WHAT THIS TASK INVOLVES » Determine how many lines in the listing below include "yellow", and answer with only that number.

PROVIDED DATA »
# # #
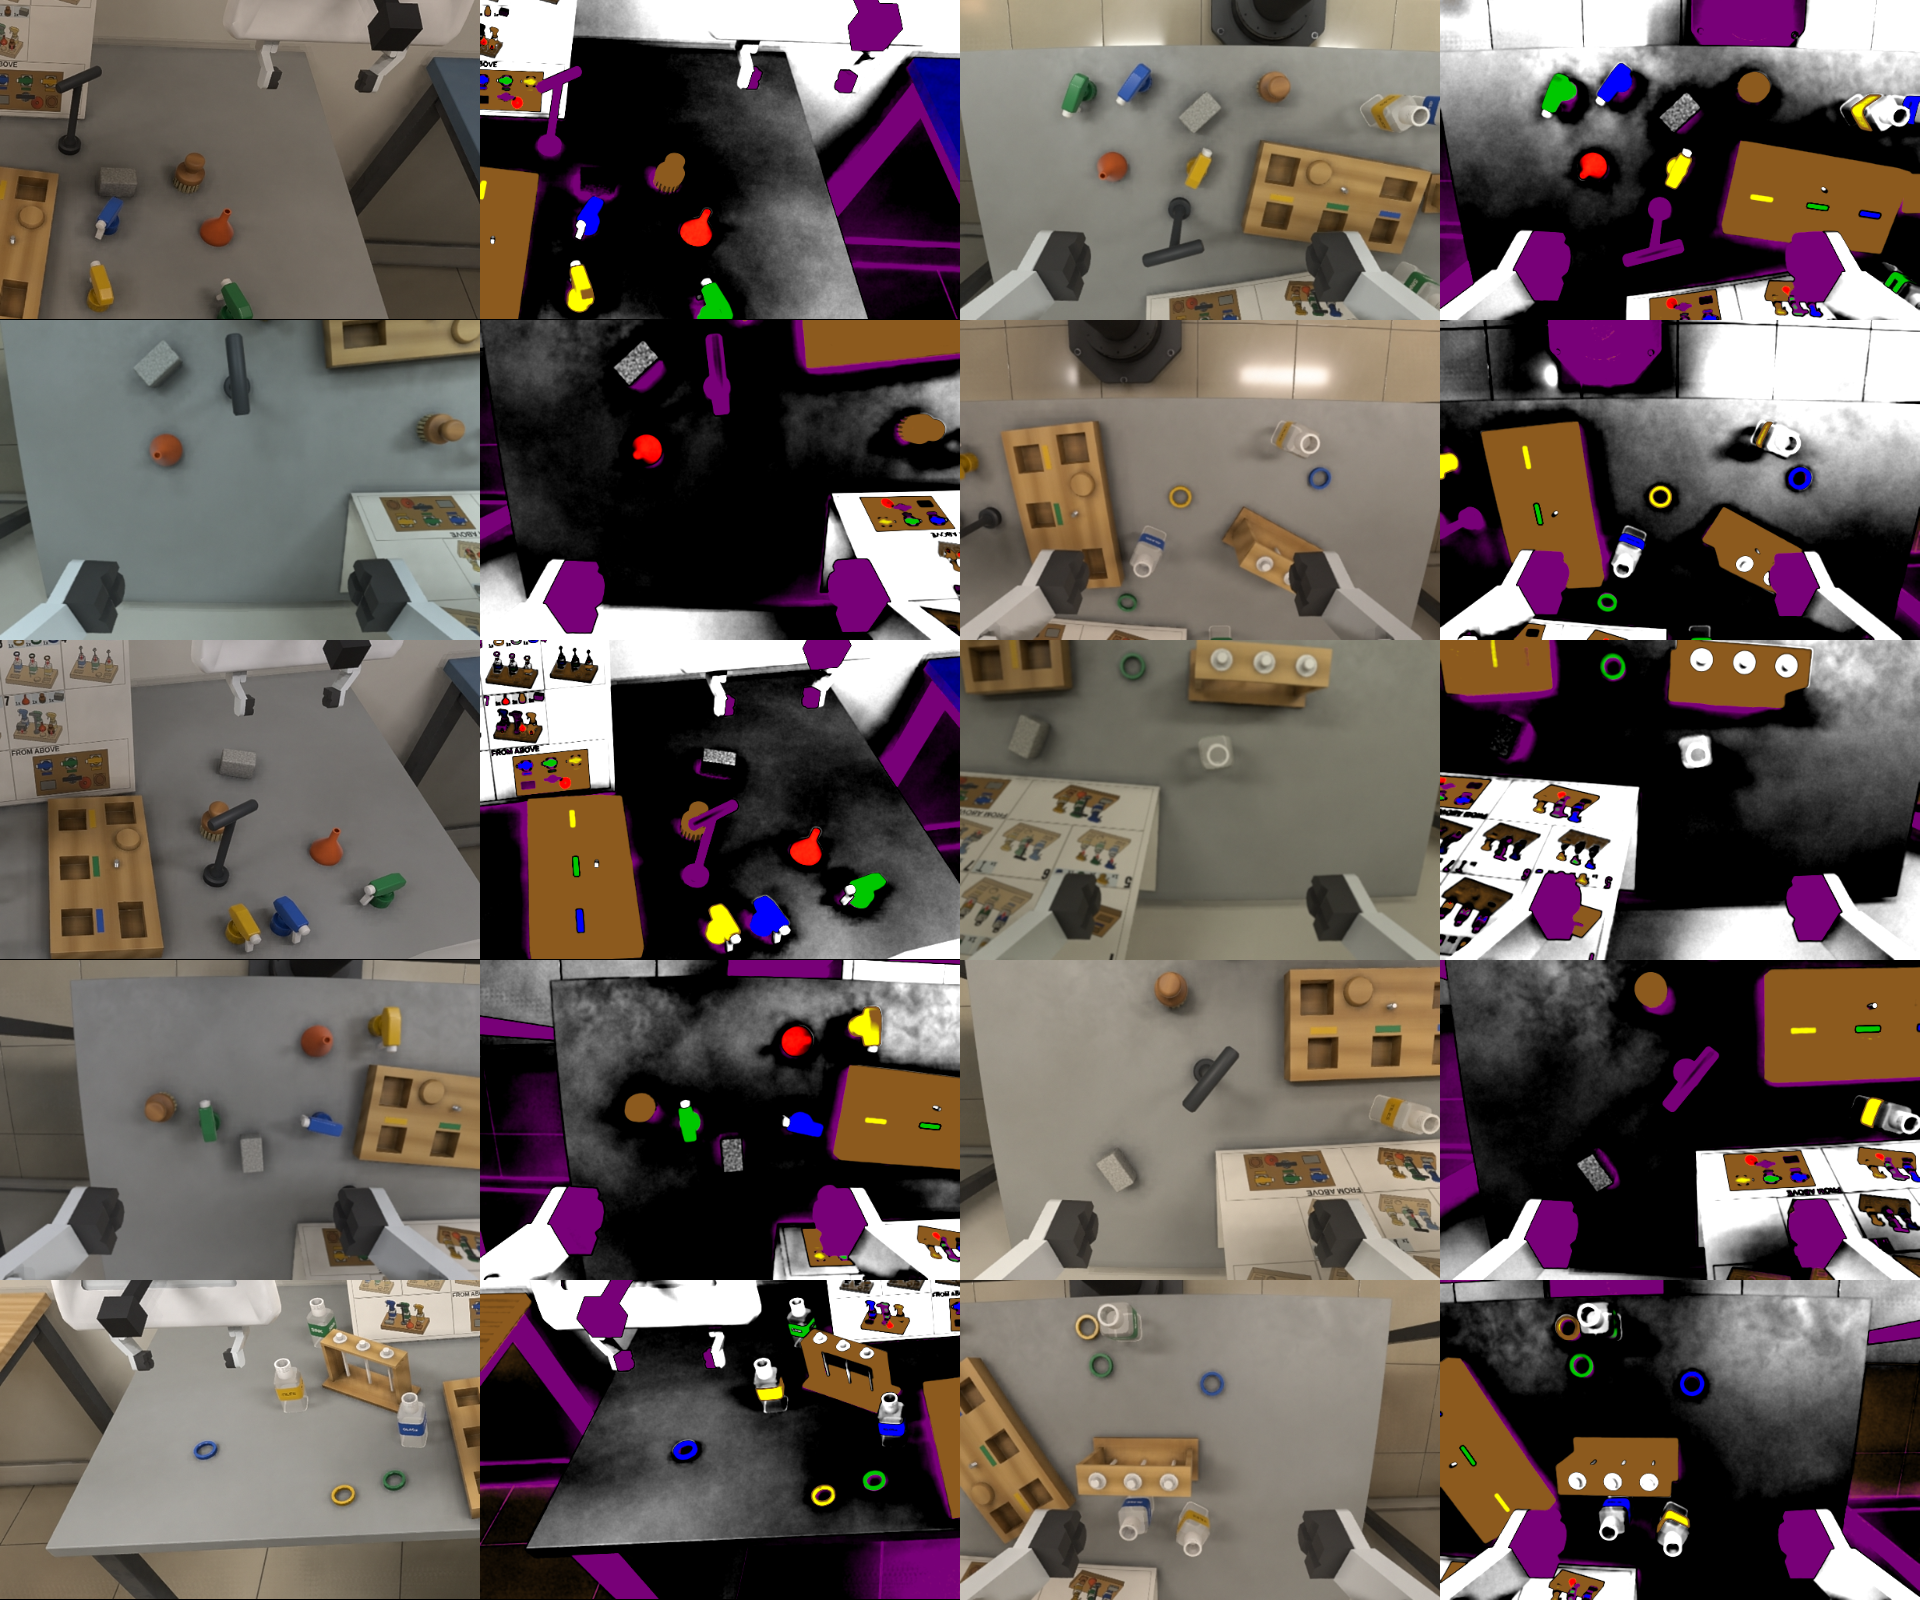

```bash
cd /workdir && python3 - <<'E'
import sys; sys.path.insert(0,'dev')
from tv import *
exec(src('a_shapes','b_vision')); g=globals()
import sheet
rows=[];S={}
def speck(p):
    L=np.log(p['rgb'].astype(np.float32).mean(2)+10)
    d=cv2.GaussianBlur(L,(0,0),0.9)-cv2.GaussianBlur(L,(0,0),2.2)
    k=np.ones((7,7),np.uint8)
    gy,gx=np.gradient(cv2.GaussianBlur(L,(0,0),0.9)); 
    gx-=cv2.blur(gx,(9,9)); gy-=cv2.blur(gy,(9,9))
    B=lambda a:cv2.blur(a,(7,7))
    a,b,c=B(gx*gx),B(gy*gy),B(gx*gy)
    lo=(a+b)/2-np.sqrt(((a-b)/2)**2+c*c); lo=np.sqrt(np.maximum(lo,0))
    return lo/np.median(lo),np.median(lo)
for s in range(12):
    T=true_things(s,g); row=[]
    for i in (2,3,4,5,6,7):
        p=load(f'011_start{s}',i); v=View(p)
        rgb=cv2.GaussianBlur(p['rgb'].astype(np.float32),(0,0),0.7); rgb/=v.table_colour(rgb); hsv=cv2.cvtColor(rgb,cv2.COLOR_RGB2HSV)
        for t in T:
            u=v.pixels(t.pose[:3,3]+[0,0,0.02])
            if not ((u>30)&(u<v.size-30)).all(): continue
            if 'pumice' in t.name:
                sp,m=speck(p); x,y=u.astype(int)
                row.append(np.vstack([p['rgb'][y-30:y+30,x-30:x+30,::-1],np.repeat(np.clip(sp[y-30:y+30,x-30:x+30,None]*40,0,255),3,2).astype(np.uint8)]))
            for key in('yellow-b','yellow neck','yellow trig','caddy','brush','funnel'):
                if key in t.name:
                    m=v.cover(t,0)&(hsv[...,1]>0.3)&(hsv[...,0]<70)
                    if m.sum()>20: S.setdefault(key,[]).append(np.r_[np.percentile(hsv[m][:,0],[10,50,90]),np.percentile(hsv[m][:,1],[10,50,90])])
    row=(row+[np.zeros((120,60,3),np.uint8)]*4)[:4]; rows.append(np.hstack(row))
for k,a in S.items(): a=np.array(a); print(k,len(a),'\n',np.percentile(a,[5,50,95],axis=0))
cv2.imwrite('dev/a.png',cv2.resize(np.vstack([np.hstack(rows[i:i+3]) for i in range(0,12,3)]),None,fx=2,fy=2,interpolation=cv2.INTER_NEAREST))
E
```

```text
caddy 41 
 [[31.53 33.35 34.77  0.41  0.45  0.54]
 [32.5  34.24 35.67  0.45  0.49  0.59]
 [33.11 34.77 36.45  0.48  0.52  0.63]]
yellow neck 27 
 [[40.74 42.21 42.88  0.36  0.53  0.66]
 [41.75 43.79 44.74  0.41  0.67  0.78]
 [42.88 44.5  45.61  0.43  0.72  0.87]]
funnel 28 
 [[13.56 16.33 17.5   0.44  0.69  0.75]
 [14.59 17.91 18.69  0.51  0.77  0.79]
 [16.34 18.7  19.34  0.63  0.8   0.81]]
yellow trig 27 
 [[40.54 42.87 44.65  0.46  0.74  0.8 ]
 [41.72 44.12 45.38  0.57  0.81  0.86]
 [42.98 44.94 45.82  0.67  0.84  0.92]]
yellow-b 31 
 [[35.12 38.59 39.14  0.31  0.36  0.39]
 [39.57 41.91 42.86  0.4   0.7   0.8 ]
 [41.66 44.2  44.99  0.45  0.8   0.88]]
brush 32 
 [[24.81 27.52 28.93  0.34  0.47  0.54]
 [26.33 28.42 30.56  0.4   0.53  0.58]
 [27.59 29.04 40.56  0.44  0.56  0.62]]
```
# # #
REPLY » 4